Just when she thought he’d take her in his arms again, knew that she’d dissolve there and sob out her love and surrender in his embrace, tell him she wanted no proofs, forgave him, he gave her a solemn nod, as if he’d received a binding oath, and turned away.

She stared after him as he walked out of her office looking like a warrior demigod embarking on a mission with impossible odds and ultimate dangers, determined to not come back without his trophy.

She didn’t hear from Aris again for four days.

The doubt demons started coming back to whisper in her ear, getting louder with each passing empty, lonely, gnawing moment.

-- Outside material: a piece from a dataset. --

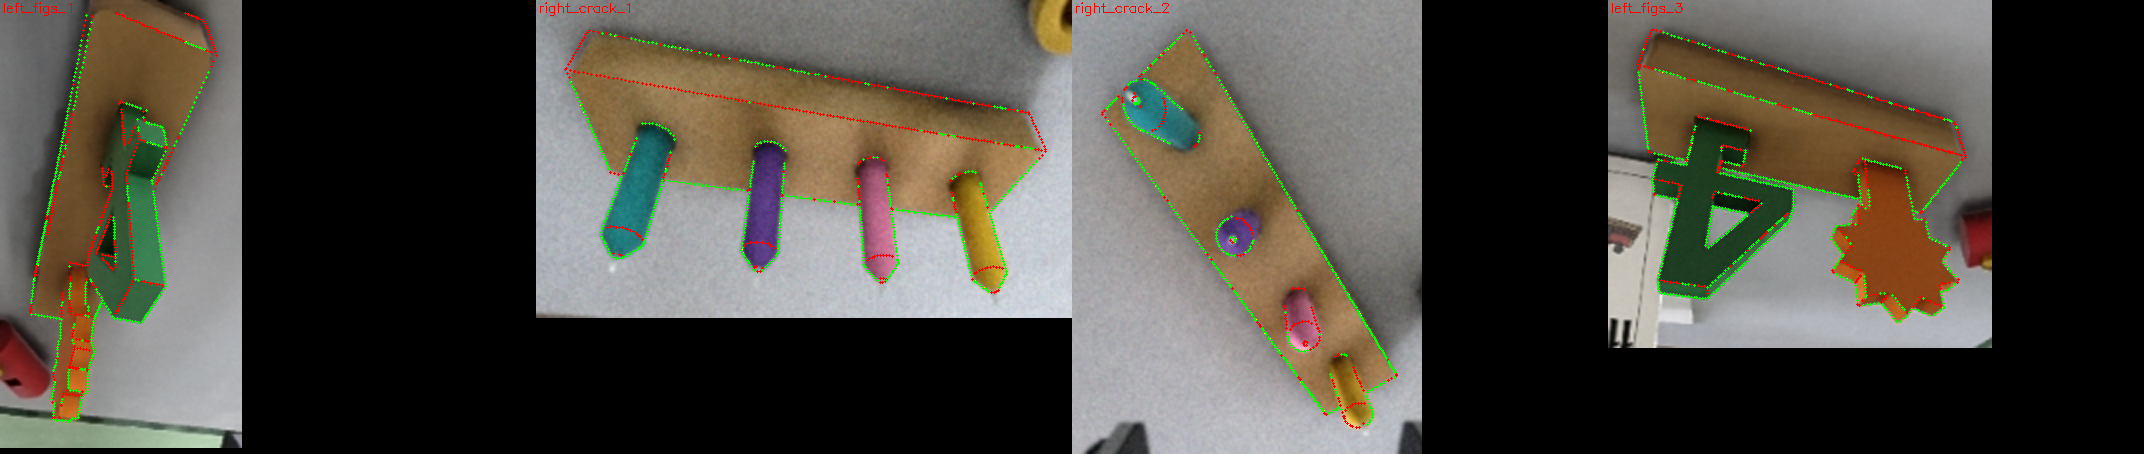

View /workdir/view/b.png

What if he’d ended up thinking she and Alex weren’t worth the price of having someone love and depend on him for the rest of his life? What if he was saving himself the endless complications of intimacy, going back to his comfortably numb life of isolation?

She couldn’t believe that. But doubt was malignant, found her weak in his absence and ate at her.

On the fifth day, she was putting Alex down for his afternoon nap when her cell phone rang.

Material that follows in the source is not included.